Communicable whooping cough is a highly contagious bacterial disease caused by Bordetella pertussis. In some countries, this disease is called the 100 days' cough or cough of 100 days.The medical term for whooping cough is pertussis.
The condition usually begins with a persistent dry and irritating cough that progresses to intense bouts of coughing. These are followed by a distinctive 'whooping' noise, which is how the condition gets its name.
Other symptoms include a runny nose, raised temperature and vomiting after coughing.
The coughing can last for around three months (another name for whooping cough is the ‘hundred day cough’).
Whooping cough is caused by a bacterium called Bordetella pertussis, which can be passed from person to person through droplets in the air from coughing and sneezing.

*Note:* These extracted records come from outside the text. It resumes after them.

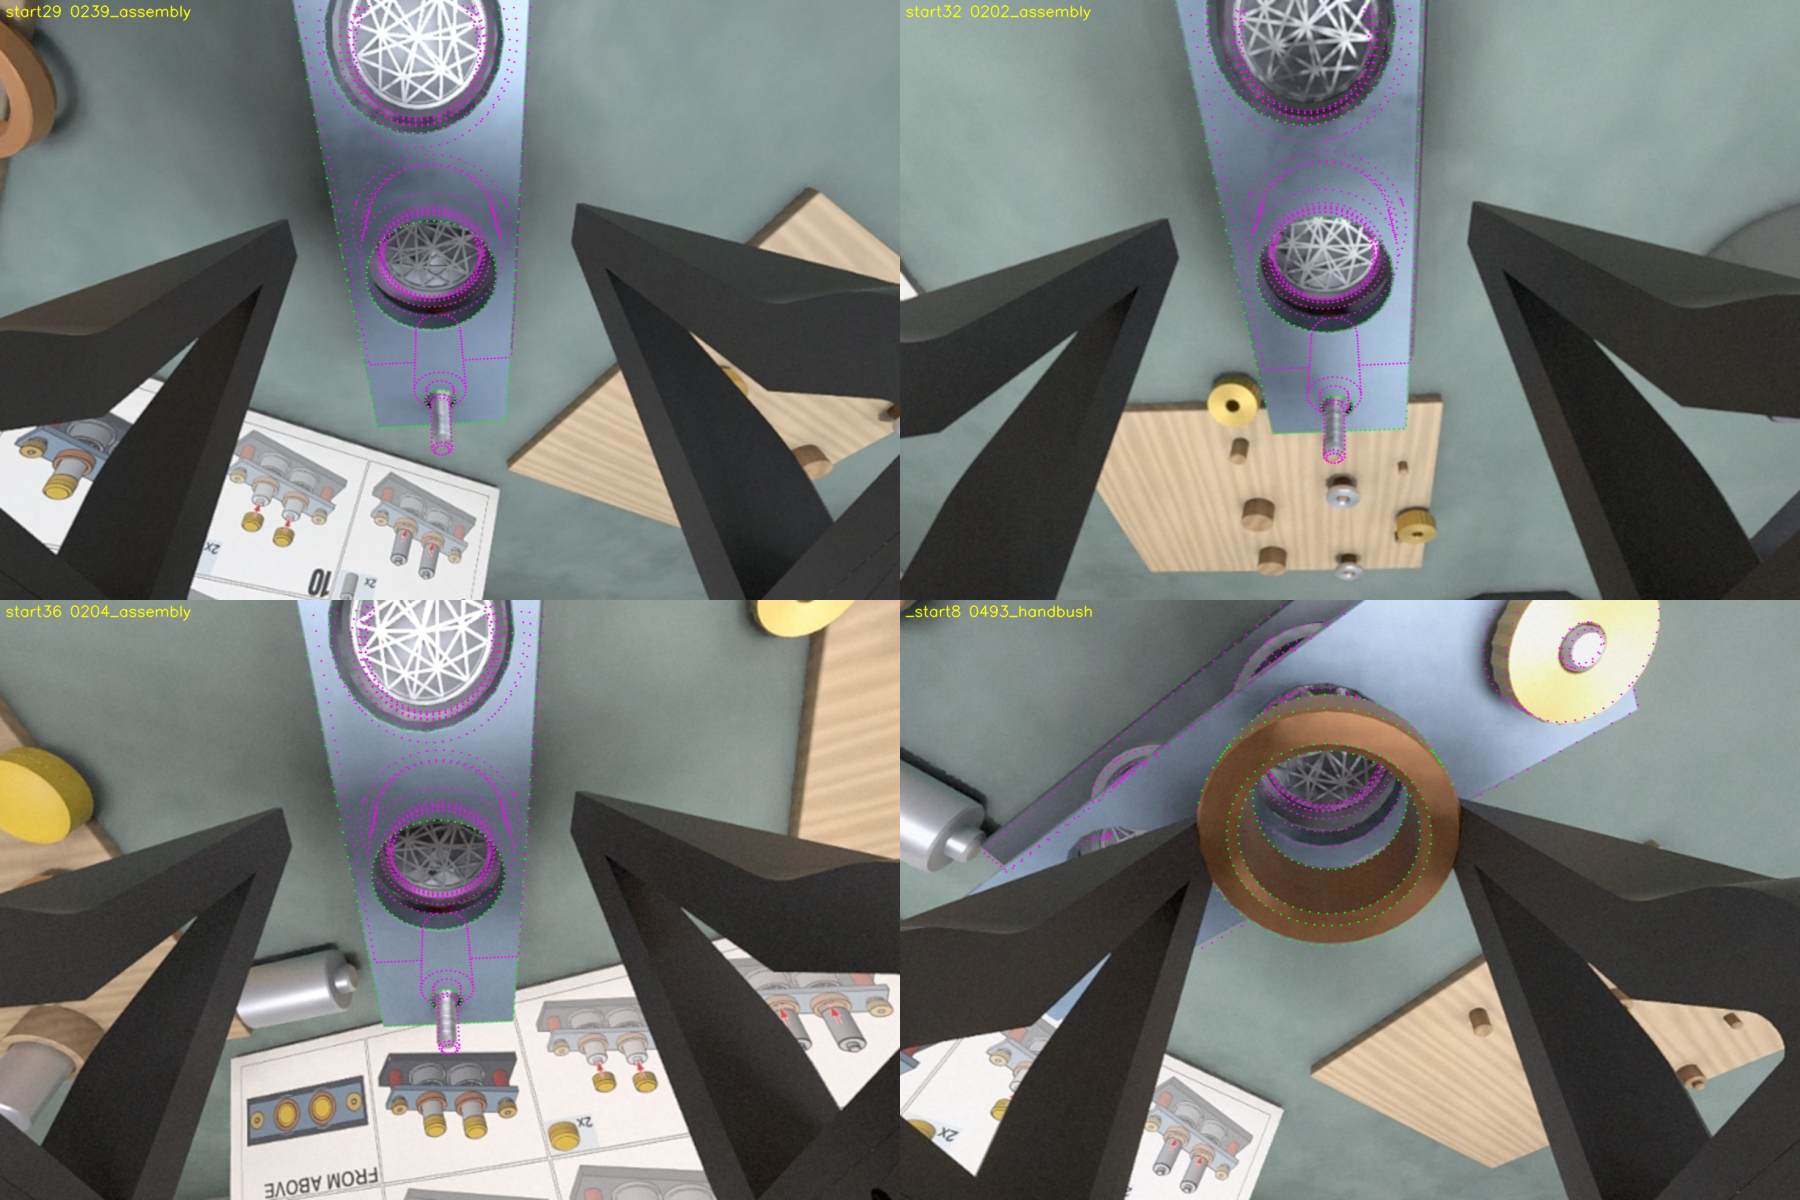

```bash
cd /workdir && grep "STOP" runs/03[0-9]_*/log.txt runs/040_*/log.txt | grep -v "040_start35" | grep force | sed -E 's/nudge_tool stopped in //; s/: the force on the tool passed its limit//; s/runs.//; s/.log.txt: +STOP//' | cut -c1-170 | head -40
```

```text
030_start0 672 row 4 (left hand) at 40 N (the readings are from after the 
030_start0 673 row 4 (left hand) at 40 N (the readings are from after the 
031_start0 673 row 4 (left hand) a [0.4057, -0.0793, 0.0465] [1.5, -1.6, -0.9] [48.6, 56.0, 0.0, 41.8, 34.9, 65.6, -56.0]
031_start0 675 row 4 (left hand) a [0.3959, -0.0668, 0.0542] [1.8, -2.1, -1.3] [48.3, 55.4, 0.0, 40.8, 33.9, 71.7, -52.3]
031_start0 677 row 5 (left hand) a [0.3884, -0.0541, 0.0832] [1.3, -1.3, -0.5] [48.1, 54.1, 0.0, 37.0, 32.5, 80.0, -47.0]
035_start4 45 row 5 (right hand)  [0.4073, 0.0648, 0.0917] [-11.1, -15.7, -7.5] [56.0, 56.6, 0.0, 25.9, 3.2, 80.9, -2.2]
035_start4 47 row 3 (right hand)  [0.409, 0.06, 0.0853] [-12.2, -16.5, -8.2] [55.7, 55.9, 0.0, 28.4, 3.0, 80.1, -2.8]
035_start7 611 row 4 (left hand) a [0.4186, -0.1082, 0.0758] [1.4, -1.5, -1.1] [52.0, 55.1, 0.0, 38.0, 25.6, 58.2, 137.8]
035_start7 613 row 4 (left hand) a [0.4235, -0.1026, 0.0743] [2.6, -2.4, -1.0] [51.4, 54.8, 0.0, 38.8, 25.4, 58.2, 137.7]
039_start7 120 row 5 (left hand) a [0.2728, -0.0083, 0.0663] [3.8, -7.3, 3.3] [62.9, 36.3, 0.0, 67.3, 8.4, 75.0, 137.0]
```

Prevention And Management:
People with pertussis are infectious from the beginning of the catarrhal stage (runny nose, sneezing, low-grade fever, symptoms of the common cold) through the third week after the onset of paroxysms (multiple, rapid coughs) or until 5 days after the start of effective antimicrobial treatment.A reasonable guideline is to treat people age >1 year within 3 weeks of cough onset and infants age <1 year and pregnant women (especially near-term) within 6 weeks of cough onset. If the patient is diagnosed late, antibiotics will not alter the course of the illness and, even without antibiotics, the patient should no longer be spreading pertussis. Antibiotics decrease the duration of infectiousness and thus prevent spread
Prevention by vaccination is of primary importance given the seriousness of the disease in children. Although treatment is of little direct benefit to the person infected, antibiotics are recommended because they shorten the duration of infectiousness. It is currently estimated that the disease annually affects 48.5 million people worldwide, resulting in nearly 295,000 deaths.
Whooping cough vaccination:
In the UK, all pregnant women are offered vaccination against whooping cough when they are 28-38 weeks pregnant. Getting vaccinated while you’re pregnant could help to protect your baby from developing whooping cough in its first few weeks of life.Children are vaccinated against whooping cough with the 5-in-1 vaccine at two, three and four months of age, and again with the 4-in-1 pre-school booster before starting school at the age of about three years and four months.Although the number of cases of whooping cough has fallen dramatically since vaccination began, it is still possible for children to get the infection, so having the vaccination is vital.The more people vaccinated against whooping cough the less chance there is of them passing on the infection to a young baby in which it could cause serious, and possibly fatal, complications.The effectiveness of the whooping cough vaccination may fade over time, meaning it is possible to develop the condition during adulthood if you were previously vaccinated.